If you’re seeking financing for your business, SoFi is here to support you. On SoFi’s marketplace, you can shop and compare financing options for your business in minutes.
FAQ
What are the different kinds of cash flow loans?
Cash flow loans may include term loans, lines of credit, merchant cash advances, and invoice factoring. Each one has its own pros and cons, as well as its distinct requirements based on how your business brings in income.
In what situations is a cash flow loan the best option?
A cash flow loan is ideal for businesses that don’t qualify for traditional bank or SBA loans. But interest rates and fees for a cash flow loan are typically higher, and this type of financing doesn’t always help build your business credit history. It’s important to explore all of your options and feel comfortable about your company’s ability to repay the loan.

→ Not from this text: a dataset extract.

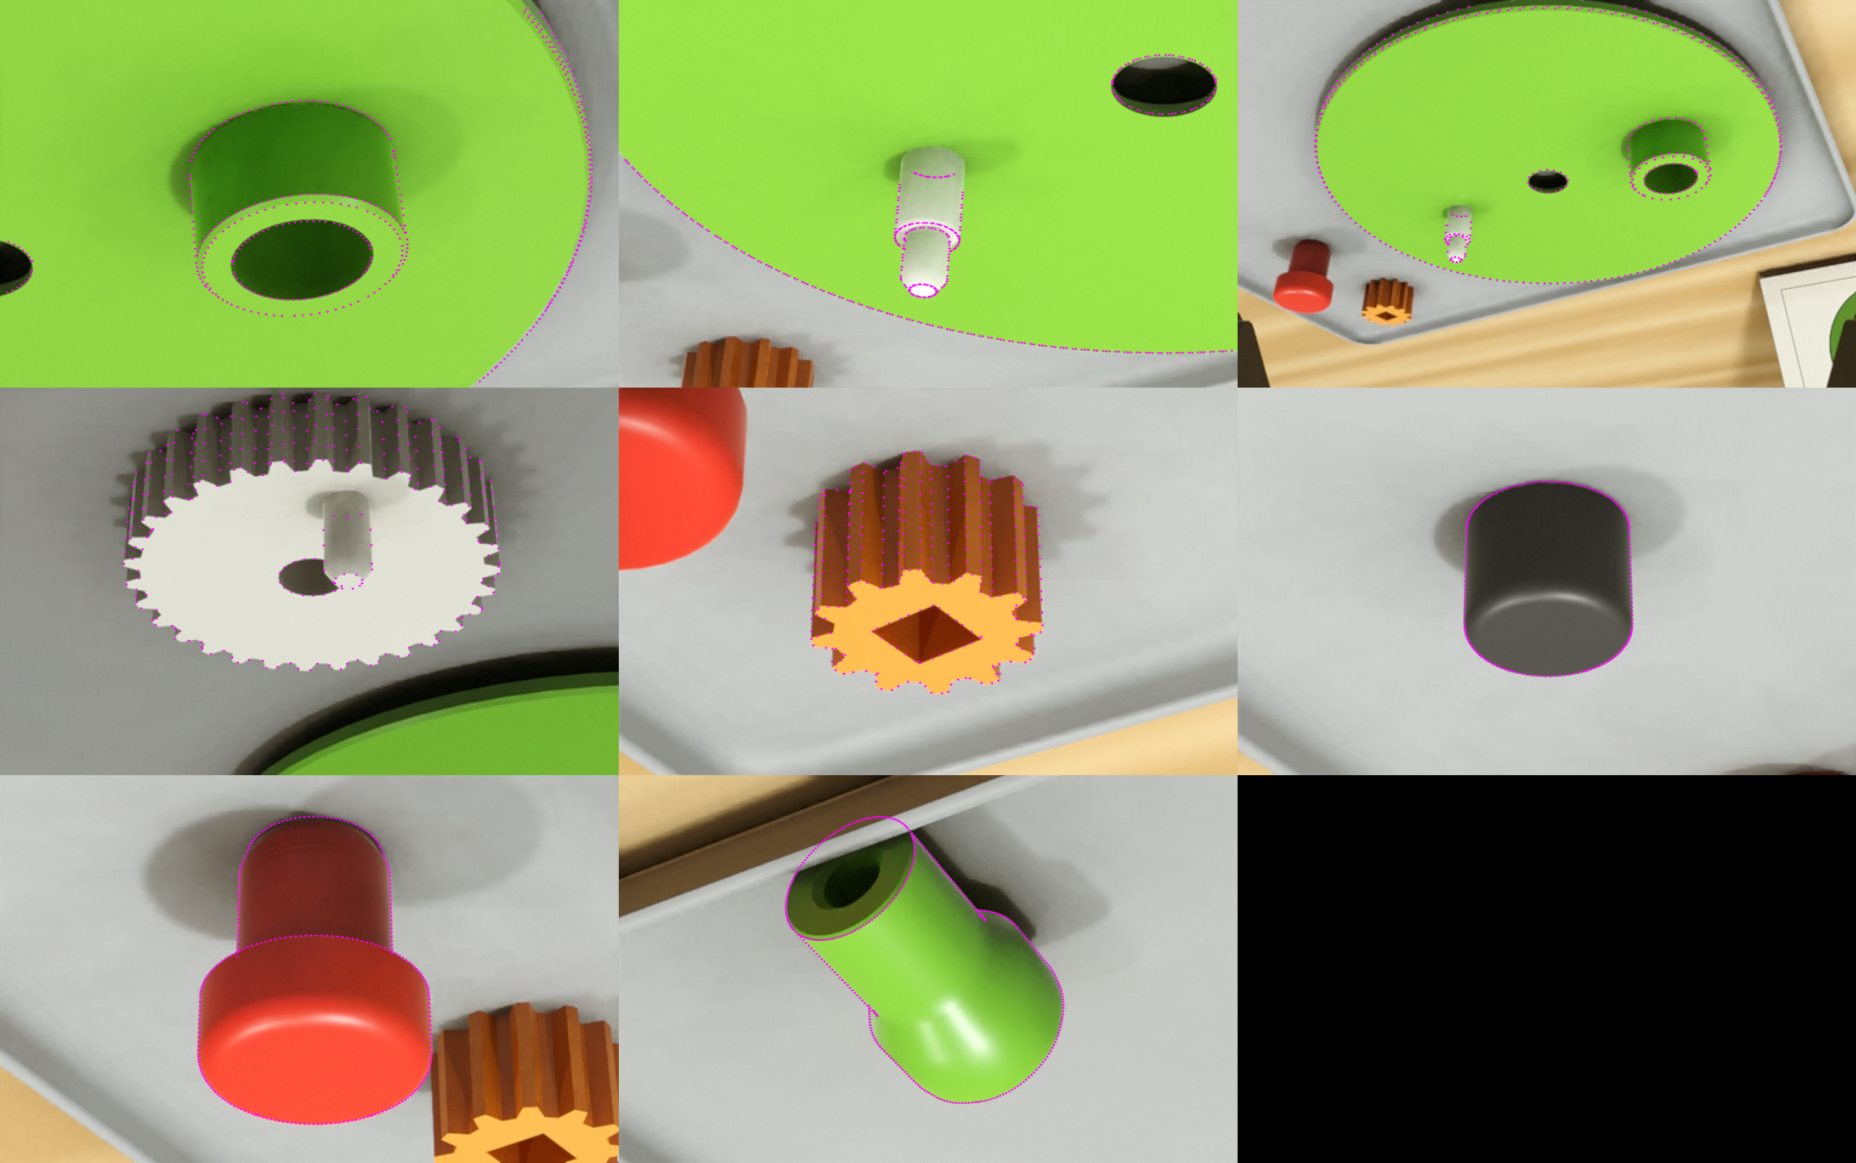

Who qualifies for a cash flow loan?
Compared to a startup, a company with a history of revenue is better positioned to get approved for a cash flow loan for small businesses. Your company typically needs a history of revenue in order to demonstrate your ability to repay the loan based on future sales.
Can I get a cash flow loan with bad credit?
Credit history is weighed less heavily than your revenue data when you’re applying for a cash flow loan. That doesn’t mean your business and personal credit scores aren’t reviewed at all, but it does mean you could still potentially get approved even with bad credit.